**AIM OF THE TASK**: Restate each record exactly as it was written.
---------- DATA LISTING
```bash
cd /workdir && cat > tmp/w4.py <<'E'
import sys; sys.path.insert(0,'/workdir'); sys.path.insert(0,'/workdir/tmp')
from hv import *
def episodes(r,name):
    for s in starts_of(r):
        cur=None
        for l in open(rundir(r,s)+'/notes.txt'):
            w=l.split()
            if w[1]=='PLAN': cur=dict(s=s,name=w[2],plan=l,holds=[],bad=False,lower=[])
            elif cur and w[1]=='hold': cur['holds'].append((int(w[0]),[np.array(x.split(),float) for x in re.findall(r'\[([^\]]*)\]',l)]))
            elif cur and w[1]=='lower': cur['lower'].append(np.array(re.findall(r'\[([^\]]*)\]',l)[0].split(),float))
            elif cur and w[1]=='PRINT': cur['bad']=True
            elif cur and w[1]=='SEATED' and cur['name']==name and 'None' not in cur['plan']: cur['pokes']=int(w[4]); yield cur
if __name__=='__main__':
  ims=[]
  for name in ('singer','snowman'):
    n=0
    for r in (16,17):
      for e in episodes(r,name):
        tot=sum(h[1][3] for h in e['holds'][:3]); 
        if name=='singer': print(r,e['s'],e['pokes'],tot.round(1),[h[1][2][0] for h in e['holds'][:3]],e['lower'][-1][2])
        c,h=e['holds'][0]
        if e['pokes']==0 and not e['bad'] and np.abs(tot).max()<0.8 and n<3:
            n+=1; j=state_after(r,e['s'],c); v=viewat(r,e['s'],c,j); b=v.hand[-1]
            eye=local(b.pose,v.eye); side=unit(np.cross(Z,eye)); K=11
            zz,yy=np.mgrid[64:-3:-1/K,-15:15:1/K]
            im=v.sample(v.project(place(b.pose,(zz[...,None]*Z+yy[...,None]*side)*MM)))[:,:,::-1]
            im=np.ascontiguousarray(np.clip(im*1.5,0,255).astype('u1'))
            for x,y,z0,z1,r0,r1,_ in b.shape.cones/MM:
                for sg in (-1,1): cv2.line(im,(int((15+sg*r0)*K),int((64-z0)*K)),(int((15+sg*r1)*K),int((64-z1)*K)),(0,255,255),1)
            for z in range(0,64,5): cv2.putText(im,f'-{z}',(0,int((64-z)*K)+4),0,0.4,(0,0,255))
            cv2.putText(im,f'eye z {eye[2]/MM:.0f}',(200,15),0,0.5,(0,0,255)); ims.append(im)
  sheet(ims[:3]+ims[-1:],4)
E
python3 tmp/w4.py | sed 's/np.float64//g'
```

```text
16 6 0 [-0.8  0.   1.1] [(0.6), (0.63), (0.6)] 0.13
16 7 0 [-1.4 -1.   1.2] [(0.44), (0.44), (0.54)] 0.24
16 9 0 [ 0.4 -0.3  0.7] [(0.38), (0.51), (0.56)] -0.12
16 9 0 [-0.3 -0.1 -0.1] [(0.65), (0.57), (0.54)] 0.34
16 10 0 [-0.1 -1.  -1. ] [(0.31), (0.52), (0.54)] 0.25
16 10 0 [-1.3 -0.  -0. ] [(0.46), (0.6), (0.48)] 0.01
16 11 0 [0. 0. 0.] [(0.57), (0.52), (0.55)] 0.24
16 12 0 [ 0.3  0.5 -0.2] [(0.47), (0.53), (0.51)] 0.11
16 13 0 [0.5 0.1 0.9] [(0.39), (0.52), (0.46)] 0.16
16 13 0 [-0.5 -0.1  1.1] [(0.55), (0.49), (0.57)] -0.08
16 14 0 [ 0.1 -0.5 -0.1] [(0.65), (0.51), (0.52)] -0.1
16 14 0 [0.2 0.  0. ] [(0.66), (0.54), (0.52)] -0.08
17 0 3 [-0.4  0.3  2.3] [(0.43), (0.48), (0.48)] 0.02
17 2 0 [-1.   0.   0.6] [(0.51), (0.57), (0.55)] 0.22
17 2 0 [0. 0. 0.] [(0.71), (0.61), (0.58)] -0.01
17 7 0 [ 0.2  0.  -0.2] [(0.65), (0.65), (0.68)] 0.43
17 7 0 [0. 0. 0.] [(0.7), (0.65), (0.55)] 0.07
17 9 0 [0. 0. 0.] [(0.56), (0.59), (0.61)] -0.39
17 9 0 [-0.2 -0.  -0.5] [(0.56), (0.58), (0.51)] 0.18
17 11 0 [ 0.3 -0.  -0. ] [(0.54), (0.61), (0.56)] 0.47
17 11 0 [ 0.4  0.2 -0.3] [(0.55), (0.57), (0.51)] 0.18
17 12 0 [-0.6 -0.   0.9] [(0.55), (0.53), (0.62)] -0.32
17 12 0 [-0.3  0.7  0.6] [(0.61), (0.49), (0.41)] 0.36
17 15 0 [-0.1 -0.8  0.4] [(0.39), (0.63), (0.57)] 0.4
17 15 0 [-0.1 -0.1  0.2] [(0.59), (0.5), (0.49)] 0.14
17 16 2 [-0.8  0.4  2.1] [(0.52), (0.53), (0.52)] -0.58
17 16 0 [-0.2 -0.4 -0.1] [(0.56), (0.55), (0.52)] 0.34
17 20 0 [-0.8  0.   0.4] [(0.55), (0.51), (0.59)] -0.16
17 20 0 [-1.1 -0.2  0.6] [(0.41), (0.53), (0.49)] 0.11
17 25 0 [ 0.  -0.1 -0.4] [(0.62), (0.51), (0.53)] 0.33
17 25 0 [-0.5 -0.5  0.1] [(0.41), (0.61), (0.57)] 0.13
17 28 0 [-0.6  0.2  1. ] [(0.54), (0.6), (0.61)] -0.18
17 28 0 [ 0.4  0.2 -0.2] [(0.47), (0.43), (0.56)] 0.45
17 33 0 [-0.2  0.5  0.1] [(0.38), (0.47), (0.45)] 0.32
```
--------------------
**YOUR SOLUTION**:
```bash
cd /workdir && cat > tmp/w4.py <<'E'
import sys; sys.path.insert(0,'/workdir'); sys.path.insert(0,'/workdir/tmp')
from hv import *
def episodes(r,name):
    for s in starts_of(r):
        cur=None
        for l in open(rundir(r,s)+'/notes.txt'):
            w=l.split()
            if w[1]=='PLAN': cur=dict(s=s,name=w[2],plan=l,holds=[],bad=False,lower=[])
            elif cur and w[1]=='hold': cur['holds'].append((int(w[0]),[np.array(x.split(),float) for x in re.findall(r'\[([^\]]*)\]',l)]))
            elif cur and w[1]=='lower': cur['lower'].append(np.array(re.findall(r'\[([^\]]*)\]',l)[0].split(),float))
            elif cur and w[1]=='PRINT': cur['bad']=True
            elif cur and w[1]=='SEATED' and cur['name']==name and 'None' not in cur['plan']: cur['pokes']=int(w[4]); yield cur
if __name__=='__main__':
  ims=[]
  for name in ('singer','snowman'):
    n=0
    for r in (16,17):
      for e in episodes(r,name):
        tot=sum(h[1][3] for h in e['holds'][:3]); 
        if name=='singer': print(r,e['s'],e['pokes'],tot.round(1),[h[1][2][0] for h in e['holds'][:3]],e['lower'][-1][2])
        c,h=e['holds'][0]
        if e['pokes']==0 and not e['bad'] and np.abs(tot).max()<0.8 and n<3:
            n+=1; j=state_after(r,e['s'],c); v=viewat(r,e['s'],c,j); b=v.hand[-1]
            eye=local(b.pose,v.eye); side=unit(np.cross(Z,eye)); K=11
            zz,yy=np.mgrid[64:-3:-1/K,-15:15:1/K]
            im=v.sample(v.project(place(b.pose,(zz[...,None]*Z+yy[...,None]*side)*MM)))[:,:,::-1]
            im=np.ascontiguousarray(np.clip(im*1.5,0,255).astype('u1'))
            for x,y,z0,z1,r0,r1,_ in b.shape.cones/MM:
                for sg in (-1,1): cv2.line(im,(int((15+sg*r0)*K),int((64-z0)*K)),(int((15+sg*r1)*K),int((64-z1)*K)),(0,255,255),1)
            for z in range(0,64,5): cv2.putText(im,f'-{z}',(0,int((64-z)*K)+4),0,0.4,(0,0,255))
            cv2.putText(im,f'eye z {eye[2]/MM:.0f}',(200,15),0,0.5,(0,0,255)); ims.append(im)
  sheet(ims[:3]+ims[-1:],4)
E
python3 tmp/w4.py | sed 's/np.float64//g'
```

```text
16 6 0 [-0.8  0.   1.1] [(0.6), (0.63), (0.6)] 0.13
16 7 0 [-1.4 -1.   1.2] [(0.44), (0.44), (0.54)] 0.24
16 9 0 [ 0.4 -0.3  0.7] [(0.38), (0.51), (0.56)] -0.12
16 9 0 [-0.3 -0.1 -0.1] [(0.65), (0.57), (0.54)] 0.34
16 10 0 [-0.1 -1.  -1. ] [(0.31), (0.52), (0.54)] 0.25
16 10 0 [-1.3 -0.  -0. ] [(0.46), (0.6), (0.48)] 0.01
16 11 0 [0. 0. 0.] [(0.57), (0.52), (0.55)] 0.24
16 12 0 [ 0.3  0.5 -0.2] [(0.47), (0.53), (0.51)] 0.11
16 13 0 [0.5 0.1 0.9] [(0.39), (0.52), (0.46)] 0.16
16 13 0 [-0.5 -0.1  1.1] [(0.55), (0.49), (0.57)] -0.08
16 14 0 [ 0.1 -0.5 -0.1] [(0.65), (0.51), (0.52)] -0.1
16 14 0 [0.2 0.  0. ] [(0.66), (0.54), (0.52)] -0.08
17 0 3 [-0.4  0.3  2.3] [(0.43), (0.48), (0.48)] 0.02
17 2 0 [-1.   0.   0.6] [(0.51), (0.57), (0.55)] 0.22
17 2 0 [0. 0. 0.] [(0.71), (0.61), (0.58)] -0.01
17 7 0 [ 0.2  0.  -0.2] [(0.65), (0.65), (0.68)] 0.43
17 7 0 [0. 0. 0.] [(0.7), (0.65), (0.55)] 0.07
17 9 0 [0. 0. 0.] [(0.56), (0.59), (0.61)] -0.39
17 9 0 [-0.2 -0.  -0.5] [(0.56), (0.58), (0.51)] 0.18
17 11 0 [ 0.3 -0.  -0. ] [(0.54), (0.61), (0.56)] 0.47
17 11 0 [ 0.4  0.2 -0.3] [(0.55), (0.57), (0.51)] 0.18
17 12 0 [-0.6 -0.   0.9] [(0.55), (0.53), (0.62)] -0.32
17 12 0 [-0.3  0.7  0.6] [(0.61), (0.49), (0.41)] 0.36
17 15 0 [-0.1 -0.8  0.4] [(0.39), (0.63), (0.57)] 0.4
17 15 0 [-0.1 -0.1  0.2] [(0.59), (0.5), (0.49)] 0.14
17 16 2 [-0.8  0.4  2.1] [(0.52), (0.53), (0.52)] -0.58
17 16 0 [-0.2 -0.4 -0.1] [(0.56), (0.55), (0.52)] 0.34
17 20 0 [-0.8  0.   0.4] [(0.55), (0.51), (0.59)] -0.16
17 20 0 [-1.1 -0.2  0.6] [(0.41), (0.53), (0.49)] 0.11
17 25 0 [ 0.  -0.1 -0.4] [(0.62), (0.51), (0.53)] 0.33
17 25 0 [-0.5 -0.5  0.1] [(0.41), (0.61), (0.57)] 0.13
17 28 0 [-0.6  0.2  1. ] [(0.54), (0.6), (0.61)] -0.18
17 28 0 [ 0.4  0.2 -0.2] [(0.47), (0.43), (0.56)] 0.45
17 33 0 [-0.2  0.5  0.1] [(0.38), (0.47), (0.45)] 0.32
```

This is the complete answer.